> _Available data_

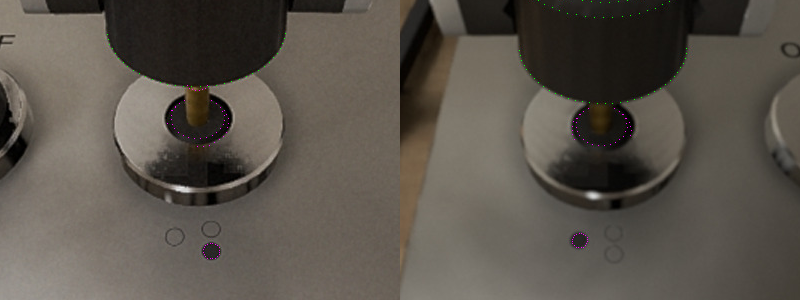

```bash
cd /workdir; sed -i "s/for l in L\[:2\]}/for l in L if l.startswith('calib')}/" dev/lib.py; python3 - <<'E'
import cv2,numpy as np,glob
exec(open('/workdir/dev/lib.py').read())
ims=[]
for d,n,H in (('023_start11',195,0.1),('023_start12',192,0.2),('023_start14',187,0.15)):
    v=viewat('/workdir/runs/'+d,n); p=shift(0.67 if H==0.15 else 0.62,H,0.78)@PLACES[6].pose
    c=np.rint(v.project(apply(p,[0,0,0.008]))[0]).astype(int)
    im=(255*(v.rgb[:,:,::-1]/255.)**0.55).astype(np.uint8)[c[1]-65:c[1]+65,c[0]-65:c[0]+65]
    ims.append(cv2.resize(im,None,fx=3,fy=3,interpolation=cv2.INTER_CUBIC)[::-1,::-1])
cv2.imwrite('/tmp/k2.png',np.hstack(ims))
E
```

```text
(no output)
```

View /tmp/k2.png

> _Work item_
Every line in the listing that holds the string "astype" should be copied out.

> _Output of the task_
    c=np.rint(v.project(apply(p,[0,0,0.008]))[0]).astype(int)
    im=(255*(v.rgb[:,:,::-1]/255.)**0.55).astype(np.uint8)[c[1]-65:c[1]+65,c[0]-65:c[0]+65]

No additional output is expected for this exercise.